Expirez lentement. Imaginez que le stress et la tension vous quittent avec l'air. Lors de la prochaine expiration, ajoutez un mot sur lequel vous concentrer, par exemple « repos ». Continuez à respirer à ce rythme pendant 10 à 20 minutes.

Quand faire

Dans les situations stressantes, ainsi que le soir, pour soulager les tensions et se mettre au repos.

Bonus: respiration avec relaxation progressive

Asseyez-vous sur une chaise confortable ou allongez-vous, fermez les yeux et respirez calmement et profondément. Commencez tour à tour à tendre et à détendre différents groupes musculaires: mains et avant-bras, épaules, visage, cou, poitrine et diaphragme, dos et abdomen, hanches, jambes, pieds. Serrez chaque zone pendant 5 à 10 secondes, détendez-vous - 15 à 20 secondes.

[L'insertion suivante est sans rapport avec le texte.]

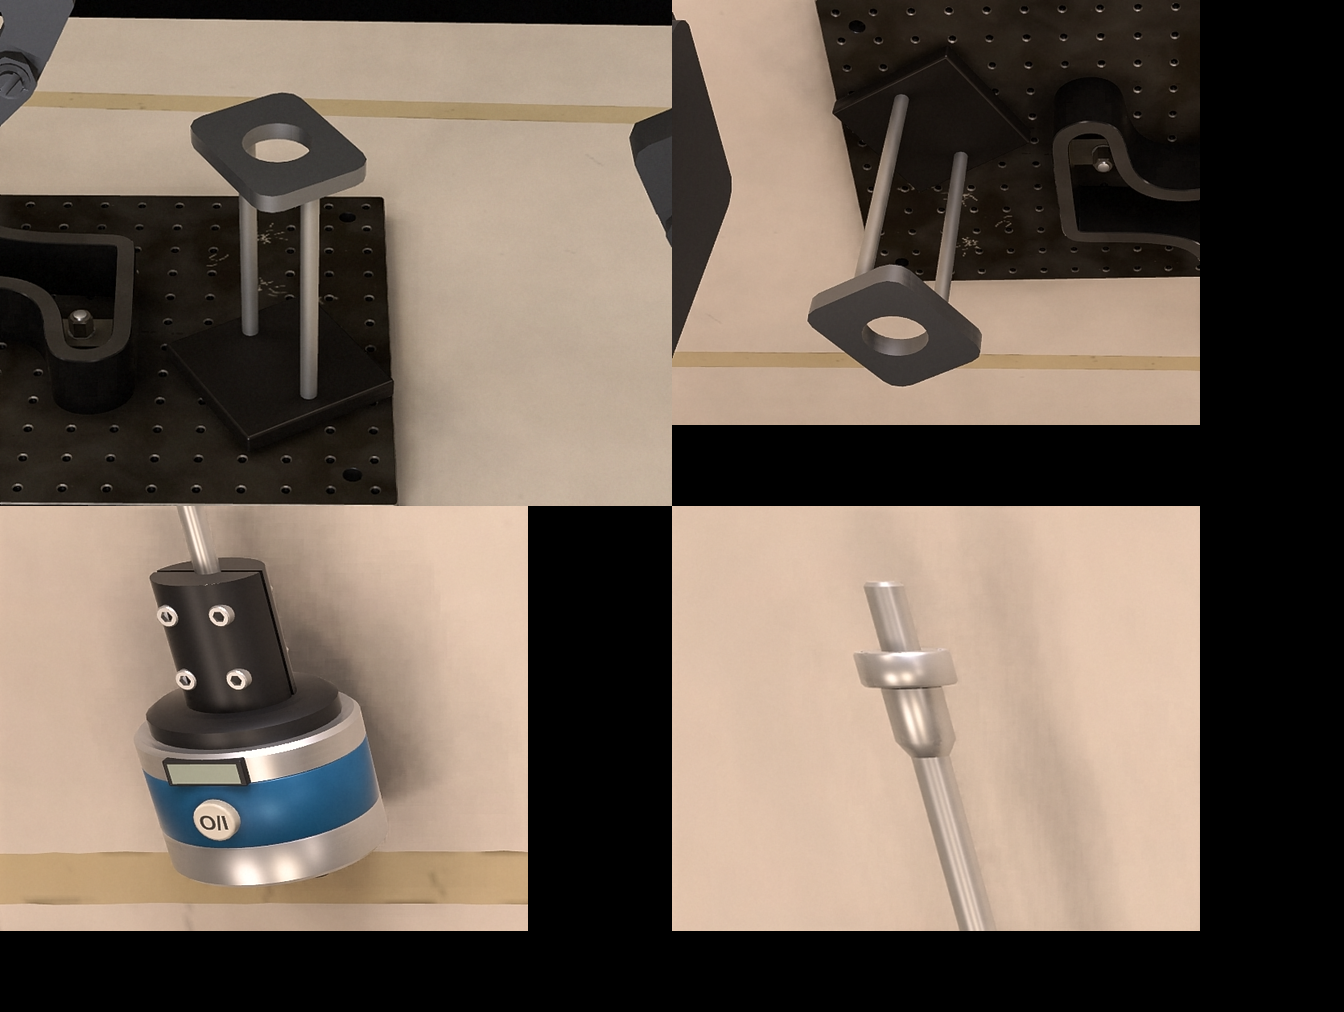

La technique vous aide à ressentir la différence entre ces deux états et, avec un entraînement approprié, à détendre les muscles souhaités dans lesquels vous ressentez une tension.

Quand faire

Avant de vous coucher ou lorsque vous voulez simplement vous détendre. La technique est également utile pour se débarrasser de l'anxiété.